図2】本発明に係る装置の実施形態を例示する部分断面概略図を示す。
図3】本発明に係る装置の第1の実施形態のフライスカッター本体を側面から見た部分断面概略斜視図を示す。
図4】本発明に係る装置の第1の実施形態のフライスカッター本体を側面から見た部分断面概略斜視図を示す。

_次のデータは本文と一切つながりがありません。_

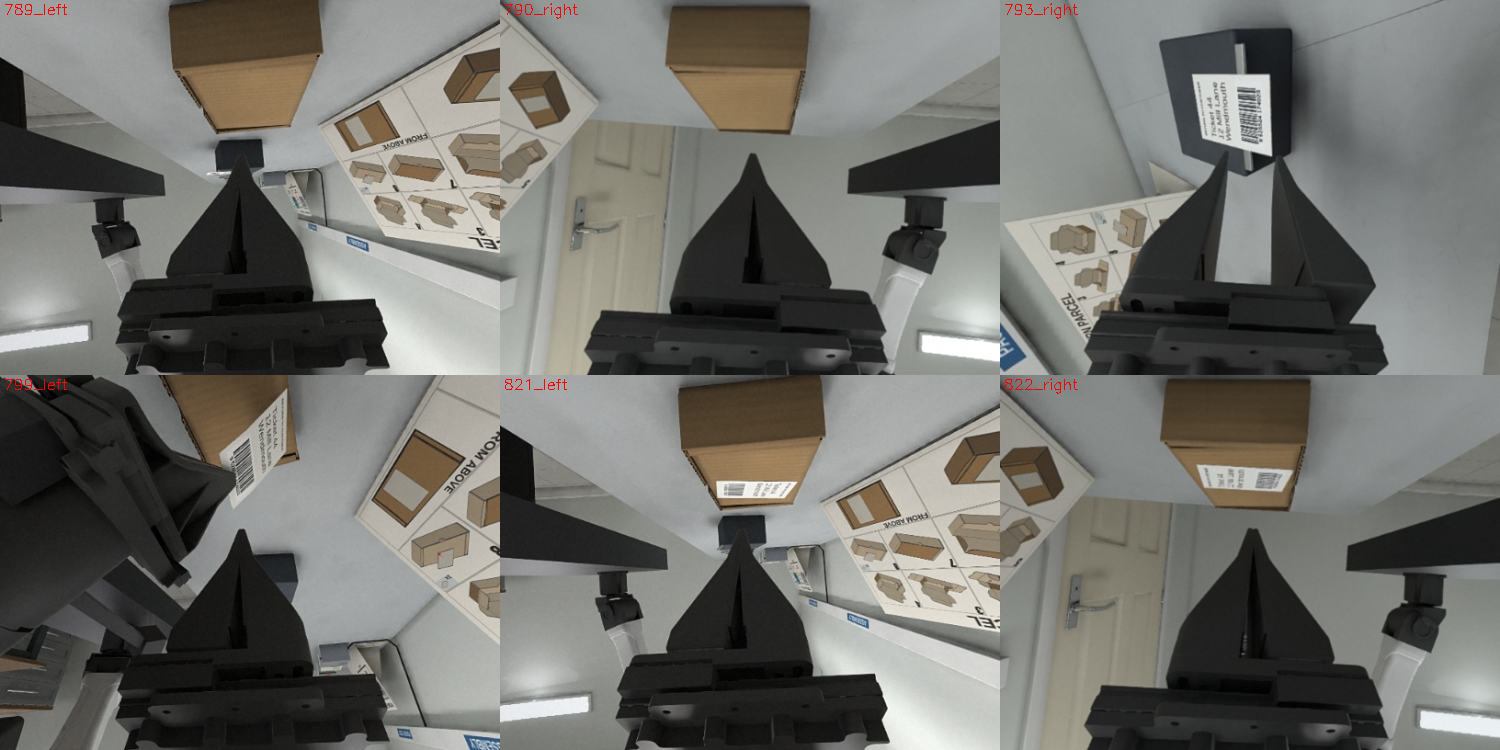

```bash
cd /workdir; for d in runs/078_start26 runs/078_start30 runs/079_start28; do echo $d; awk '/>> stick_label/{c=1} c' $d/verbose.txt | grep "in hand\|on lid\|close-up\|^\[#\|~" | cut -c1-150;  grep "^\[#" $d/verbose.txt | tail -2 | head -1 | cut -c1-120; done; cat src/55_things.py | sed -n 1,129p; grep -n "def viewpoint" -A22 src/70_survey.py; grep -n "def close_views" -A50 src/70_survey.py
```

図5図3および図4のフライスカッター本体の第1の端部の部分断面拡大図を示す。
図6】スピンドルから見た図3及び図4のフライスカッター本体の概略斜視図を示す。
図7】本発明に係る装置の第2の実施形態のフライスカッター本体の側面から見た部分断面図を示す。
図8】本発明に係る装置の第3の実施形態のフライスカッター本体の側面から見た部分断面図を示す。
図9】本発明に係る装置の第4の実施形態のフライスカッター本体の側面から見た部分断面図を示す。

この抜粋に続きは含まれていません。